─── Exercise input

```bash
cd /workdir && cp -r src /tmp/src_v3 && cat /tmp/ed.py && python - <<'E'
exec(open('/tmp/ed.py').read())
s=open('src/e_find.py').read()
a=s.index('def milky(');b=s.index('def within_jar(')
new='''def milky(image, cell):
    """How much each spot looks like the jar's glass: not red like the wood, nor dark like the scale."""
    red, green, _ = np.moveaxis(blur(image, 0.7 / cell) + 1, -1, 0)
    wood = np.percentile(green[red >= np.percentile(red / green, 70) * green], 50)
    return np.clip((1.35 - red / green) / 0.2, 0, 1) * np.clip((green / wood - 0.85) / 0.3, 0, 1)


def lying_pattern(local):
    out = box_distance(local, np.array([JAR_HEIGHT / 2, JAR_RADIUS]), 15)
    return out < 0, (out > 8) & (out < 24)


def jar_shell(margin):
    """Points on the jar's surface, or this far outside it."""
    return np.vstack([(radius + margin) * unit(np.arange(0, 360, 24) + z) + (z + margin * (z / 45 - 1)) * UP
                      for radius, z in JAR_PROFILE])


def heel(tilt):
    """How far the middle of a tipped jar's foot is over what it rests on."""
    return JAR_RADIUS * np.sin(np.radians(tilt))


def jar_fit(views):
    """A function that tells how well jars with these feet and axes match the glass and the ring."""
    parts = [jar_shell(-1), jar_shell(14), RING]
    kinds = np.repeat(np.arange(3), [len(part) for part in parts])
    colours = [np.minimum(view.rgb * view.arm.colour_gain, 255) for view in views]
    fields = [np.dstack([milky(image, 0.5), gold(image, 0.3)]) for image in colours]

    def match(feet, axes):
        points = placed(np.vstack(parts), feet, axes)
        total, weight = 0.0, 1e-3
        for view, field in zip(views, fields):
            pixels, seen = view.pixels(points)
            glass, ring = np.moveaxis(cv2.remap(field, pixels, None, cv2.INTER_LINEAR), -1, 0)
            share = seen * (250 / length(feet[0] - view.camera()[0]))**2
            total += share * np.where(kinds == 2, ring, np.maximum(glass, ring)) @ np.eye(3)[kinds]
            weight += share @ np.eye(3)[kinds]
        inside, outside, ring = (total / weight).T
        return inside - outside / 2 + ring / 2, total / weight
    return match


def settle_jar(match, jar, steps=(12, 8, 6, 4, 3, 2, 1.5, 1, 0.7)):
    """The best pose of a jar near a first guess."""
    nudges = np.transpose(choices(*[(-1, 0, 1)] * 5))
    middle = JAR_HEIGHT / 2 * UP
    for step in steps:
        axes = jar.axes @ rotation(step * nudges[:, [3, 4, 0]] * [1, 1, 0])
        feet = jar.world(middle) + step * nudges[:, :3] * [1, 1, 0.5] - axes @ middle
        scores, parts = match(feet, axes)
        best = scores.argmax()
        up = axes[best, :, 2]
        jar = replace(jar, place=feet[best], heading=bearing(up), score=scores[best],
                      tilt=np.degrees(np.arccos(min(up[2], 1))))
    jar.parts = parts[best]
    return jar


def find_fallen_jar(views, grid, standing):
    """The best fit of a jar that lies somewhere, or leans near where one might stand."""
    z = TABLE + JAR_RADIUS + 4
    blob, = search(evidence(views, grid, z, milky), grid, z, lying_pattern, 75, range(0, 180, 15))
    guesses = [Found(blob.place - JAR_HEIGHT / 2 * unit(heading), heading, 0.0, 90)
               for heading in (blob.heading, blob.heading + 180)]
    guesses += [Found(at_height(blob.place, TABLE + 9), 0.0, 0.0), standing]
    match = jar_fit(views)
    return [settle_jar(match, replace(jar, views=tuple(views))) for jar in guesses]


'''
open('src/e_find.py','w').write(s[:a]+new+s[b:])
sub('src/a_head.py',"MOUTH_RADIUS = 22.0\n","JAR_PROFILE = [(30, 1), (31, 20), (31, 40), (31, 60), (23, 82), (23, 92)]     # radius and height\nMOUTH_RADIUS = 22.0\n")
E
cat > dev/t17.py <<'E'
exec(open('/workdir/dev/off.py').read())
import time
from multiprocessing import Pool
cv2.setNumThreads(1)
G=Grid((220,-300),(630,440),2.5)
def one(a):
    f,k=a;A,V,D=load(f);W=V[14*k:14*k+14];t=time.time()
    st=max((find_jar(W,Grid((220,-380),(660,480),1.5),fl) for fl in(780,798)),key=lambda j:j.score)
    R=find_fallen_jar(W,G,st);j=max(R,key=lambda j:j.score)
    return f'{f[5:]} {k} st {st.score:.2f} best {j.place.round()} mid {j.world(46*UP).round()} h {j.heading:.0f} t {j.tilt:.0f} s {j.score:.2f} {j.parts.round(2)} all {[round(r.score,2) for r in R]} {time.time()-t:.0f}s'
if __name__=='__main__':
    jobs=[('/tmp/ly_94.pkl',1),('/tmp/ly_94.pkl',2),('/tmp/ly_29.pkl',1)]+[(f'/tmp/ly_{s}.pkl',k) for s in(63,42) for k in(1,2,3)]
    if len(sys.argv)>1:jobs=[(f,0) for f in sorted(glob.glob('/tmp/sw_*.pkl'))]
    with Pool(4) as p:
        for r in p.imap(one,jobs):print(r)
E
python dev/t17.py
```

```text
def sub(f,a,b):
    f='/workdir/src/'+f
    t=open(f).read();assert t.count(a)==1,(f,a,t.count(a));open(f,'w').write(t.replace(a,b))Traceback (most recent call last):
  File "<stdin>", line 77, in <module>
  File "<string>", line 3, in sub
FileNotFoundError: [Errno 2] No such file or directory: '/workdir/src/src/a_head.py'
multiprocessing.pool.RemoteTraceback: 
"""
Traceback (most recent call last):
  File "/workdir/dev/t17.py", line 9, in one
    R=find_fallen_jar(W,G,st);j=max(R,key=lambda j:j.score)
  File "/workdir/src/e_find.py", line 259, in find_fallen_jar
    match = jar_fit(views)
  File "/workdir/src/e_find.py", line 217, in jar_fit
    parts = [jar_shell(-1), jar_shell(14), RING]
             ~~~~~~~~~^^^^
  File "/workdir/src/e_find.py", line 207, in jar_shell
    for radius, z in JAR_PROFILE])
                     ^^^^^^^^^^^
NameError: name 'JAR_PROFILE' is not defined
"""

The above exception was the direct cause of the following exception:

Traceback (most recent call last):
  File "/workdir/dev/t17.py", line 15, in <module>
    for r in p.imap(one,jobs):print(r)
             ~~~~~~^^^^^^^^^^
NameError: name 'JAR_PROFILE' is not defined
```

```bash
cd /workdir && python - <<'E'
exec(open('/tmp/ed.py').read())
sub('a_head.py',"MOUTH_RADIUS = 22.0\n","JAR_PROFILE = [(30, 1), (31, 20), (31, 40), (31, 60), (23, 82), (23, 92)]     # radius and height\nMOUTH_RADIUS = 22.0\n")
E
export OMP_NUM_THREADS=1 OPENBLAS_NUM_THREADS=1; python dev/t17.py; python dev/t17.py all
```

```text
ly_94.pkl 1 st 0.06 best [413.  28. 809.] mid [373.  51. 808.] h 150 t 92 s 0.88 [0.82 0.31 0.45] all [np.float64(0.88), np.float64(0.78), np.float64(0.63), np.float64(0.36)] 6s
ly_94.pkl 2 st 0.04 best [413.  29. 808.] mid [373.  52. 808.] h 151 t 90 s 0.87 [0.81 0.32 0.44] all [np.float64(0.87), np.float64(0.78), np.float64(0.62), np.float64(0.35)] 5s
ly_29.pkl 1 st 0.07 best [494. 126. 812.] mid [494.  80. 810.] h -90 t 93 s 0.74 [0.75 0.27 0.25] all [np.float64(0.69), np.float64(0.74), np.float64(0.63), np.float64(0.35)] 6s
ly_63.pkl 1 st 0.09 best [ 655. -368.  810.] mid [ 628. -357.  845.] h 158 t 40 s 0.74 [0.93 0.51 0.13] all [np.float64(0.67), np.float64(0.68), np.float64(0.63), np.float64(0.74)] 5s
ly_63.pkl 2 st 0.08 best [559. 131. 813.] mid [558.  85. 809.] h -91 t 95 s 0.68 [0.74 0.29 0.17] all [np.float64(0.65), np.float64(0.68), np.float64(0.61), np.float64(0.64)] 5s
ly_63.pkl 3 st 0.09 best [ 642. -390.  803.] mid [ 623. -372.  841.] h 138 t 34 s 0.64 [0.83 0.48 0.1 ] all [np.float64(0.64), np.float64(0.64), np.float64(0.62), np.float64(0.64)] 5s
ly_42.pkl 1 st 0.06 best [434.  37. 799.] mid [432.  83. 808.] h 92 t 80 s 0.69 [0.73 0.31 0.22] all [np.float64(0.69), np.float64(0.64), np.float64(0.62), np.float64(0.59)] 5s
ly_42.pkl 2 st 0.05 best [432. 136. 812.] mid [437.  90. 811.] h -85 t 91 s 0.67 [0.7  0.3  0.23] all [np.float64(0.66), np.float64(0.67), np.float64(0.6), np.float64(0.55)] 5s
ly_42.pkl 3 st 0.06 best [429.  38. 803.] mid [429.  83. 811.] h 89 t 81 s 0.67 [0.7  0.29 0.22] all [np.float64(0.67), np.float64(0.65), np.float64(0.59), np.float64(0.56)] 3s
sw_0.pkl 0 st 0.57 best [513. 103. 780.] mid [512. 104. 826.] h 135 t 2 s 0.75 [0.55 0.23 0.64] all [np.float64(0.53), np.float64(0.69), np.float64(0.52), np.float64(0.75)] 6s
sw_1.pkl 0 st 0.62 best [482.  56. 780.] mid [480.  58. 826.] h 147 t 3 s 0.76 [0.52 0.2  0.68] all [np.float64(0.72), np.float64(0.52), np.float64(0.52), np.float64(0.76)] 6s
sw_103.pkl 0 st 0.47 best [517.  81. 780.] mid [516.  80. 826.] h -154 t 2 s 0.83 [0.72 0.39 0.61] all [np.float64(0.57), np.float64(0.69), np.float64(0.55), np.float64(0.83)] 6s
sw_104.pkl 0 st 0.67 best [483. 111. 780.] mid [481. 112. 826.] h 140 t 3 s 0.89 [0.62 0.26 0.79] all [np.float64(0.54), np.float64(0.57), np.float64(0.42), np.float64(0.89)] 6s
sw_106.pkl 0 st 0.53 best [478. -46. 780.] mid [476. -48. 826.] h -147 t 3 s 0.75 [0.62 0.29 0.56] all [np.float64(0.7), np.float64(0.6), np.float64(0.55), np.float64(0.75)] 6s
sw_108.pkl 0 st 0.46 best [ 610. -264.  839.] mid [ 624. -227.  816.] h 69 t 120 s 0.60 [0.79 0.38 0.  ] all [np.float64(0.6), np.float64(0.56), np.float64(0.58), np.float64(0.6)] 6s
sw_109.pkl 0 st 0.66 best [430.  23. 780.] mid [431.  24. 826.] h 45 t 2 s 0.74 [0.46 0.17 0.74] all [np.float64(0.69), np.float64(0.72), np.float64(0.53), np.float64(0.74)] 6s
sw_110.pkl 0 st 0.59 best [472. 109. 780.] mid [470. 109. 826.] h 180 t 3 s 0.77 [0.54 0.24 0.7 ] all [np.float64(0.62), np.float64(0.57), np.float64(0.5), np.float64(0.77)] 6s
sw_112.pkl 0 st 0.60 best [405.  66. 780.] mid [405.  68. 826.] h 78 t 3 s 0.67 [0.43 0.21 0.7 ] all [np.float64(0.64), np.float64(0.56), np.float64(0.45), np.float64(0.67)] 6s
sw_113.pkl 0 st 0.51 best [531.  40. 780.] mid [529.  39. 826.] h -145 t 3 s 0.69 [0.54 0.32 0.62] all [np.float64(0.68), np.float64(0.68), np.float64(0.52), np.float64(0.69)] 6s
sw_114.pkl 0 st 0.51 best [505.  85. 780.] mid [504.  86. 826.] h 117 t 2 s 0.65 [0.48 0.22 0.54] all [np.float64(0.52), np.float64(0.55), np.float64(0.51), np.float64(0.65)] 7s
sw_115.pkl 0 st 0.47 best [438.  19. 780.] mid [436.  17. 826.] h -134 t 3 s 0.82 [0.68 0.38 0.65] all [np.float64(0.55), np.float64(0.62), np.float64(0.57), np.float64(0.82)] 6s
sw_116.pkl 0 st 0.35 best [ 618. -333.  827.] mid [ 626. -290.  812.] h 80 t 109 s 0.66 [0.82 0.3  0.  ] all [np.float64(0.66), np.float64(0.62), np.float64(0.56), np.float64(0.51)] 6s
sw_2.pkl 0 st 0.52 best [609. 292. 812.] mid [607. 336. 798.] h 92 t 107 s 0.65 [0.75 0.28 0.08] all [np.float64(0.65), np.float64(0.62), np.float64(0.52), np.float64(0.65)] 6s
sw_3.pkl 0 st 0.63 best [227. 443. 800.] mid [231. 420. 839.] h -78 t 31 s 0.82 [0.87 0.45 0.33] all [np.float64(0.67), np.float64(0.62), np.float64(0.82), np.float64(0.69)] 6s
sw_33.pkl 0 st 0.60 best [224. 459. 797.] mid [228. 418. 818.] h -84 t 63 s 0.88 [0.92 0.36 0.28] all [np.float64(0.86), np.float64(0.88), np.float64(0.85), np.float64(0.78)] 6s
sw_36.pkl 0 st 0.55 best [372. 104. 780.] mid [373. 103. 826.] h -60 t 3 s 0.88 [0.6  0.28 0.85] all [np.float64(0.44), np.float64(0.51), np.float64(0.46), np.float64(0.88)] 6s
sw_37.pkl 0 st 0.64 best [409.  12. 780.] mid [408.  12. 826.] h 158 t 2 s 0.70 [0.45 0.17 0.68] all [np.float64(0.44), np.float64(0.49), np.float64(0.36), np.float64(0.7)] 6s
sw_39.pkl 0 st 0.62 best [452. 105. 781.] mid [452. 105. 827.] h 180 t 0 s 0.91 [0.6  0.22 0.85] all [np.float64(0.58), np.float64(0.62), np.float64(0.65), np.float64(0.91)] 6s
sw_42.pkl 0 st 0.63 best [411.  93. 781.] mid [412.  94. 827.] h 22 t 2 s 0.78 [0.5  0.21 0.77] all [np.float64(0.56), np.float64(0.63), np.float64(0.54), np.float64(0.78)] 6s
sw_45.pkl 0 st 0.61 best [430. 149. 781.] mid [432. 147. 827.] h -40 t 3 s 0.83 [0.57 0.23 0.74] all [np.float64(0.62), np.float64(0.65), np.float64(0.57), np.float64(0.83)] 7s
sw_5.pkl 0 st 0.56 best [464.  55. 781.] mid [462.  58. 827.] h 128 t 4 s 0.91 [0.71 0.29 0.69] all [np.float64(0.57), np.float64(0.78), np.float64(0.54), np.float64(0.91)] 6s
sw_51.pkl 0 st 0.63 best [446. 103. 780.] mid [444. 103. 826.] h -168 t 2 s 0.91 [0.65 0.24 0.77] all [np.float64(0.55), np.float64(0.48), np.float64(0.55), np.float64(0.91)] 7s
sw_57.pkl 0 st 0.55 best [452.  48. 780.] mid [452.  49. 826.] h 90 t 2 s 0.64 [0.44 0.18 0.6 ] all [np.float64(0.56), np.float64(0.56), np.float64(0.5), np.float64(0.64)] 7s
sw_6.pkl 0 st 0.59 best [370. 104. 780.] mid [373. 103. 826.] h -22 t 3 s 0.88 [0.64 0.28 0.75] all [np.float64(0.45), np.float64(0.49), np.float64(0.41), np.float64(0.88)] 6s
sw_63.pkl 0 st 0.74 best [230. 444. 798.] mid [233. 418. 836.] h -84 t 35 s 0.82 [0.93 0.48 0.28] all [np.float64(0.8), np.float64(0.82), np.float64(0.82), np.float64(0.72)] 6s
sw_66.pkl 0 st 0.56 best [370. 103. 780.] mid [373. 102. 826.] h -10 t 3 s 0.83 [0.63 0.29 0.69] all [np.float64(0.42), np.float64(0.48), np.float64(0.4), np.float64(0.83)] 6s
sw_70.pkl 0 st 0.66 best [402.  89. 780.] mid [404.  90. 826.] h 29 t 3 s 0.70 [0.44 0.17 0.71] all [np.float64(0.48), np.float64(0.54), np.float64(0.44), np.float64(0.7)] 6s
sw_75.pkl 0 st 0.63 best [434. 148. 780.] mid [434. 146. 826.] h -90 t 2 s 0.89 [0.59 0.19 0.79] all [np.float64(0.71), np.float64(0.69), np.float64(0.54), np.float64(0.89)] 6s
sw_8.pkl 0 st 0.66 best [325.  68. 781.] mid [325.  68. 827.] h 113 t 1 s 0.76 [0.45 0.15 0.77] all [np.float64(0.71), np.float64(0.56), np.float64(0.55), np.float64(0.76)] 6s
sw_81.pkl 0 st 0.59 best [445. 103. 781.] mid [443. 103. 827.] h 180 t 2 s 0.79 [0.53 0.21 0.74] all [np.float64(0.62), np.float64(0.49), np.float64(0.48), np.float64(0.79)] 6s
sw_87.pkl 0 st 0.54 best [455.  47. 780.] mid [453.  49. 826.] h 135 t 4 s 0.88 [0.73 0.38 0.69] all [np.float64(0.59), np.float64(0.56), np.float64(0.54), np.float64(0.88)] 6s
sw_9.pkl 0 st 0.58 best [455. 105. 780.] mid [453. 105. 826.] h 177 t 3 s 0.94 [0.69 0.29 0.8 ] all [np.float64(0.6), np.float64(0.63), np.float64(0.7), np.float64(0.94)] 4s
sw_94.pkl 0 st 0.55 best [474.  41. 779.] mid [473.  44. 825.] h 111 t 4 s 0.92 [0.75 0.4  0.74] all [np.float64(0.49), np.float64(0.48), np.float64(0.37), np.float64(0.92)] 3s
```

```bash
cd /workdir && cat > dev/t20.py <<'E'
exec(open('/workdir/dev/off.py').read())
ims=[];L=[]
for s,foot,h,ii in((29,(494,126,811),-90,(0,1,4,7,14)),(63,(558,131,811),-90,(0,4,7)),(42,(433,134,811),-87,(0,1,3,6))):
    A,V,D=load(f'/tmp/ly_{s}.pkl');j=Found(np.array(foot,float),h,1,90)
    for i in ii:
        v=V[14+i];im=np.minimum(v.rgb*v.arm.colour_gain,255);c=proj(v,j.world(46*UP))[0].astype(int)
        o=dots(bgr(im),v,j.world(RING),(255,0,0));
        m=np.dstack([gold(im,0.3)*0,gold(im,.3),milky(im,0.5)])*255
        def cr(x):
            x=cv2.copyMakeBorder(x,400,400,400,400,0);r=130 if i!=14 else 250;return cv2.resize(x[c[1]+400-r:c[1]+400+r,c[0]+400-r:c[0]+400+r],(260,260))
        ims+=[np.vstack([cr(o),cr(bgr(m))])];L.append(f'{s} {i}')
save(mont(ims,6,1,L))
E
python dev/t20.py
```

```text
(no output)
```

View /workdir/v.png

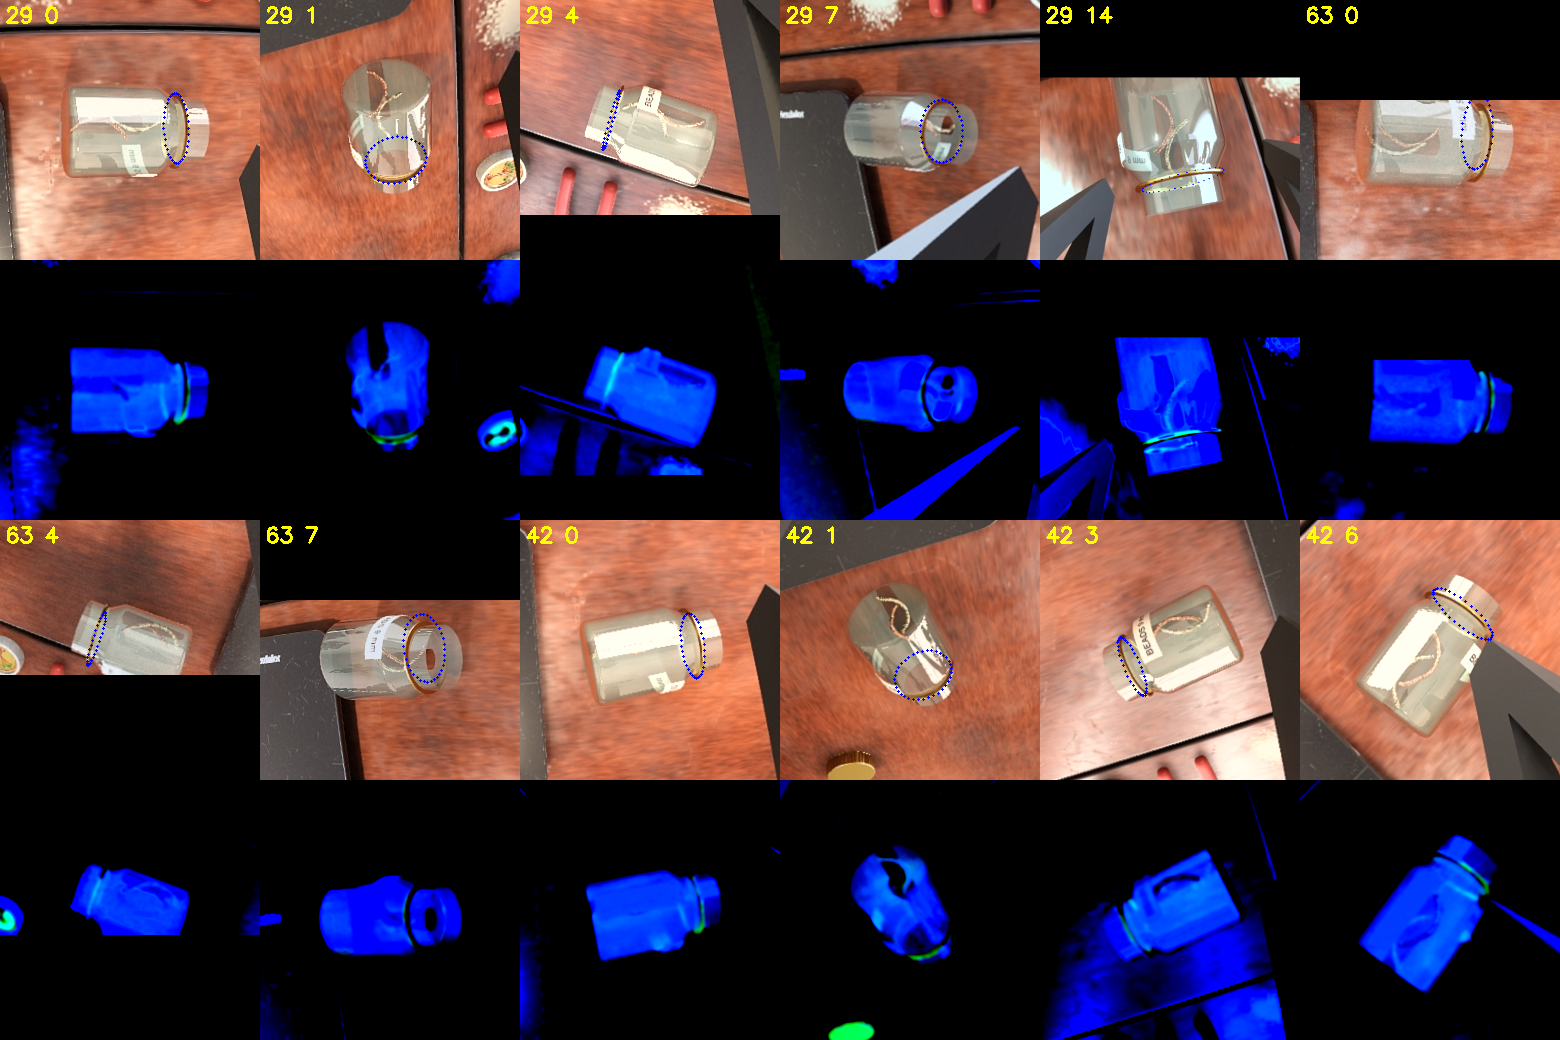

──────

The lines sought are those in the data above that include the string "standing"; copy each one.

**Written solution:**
def find_fallen_jar(views, grid, standing):
    guesses += [Found(at_height(blob.place, TABLE + 9), 0.0, 0.0), standing]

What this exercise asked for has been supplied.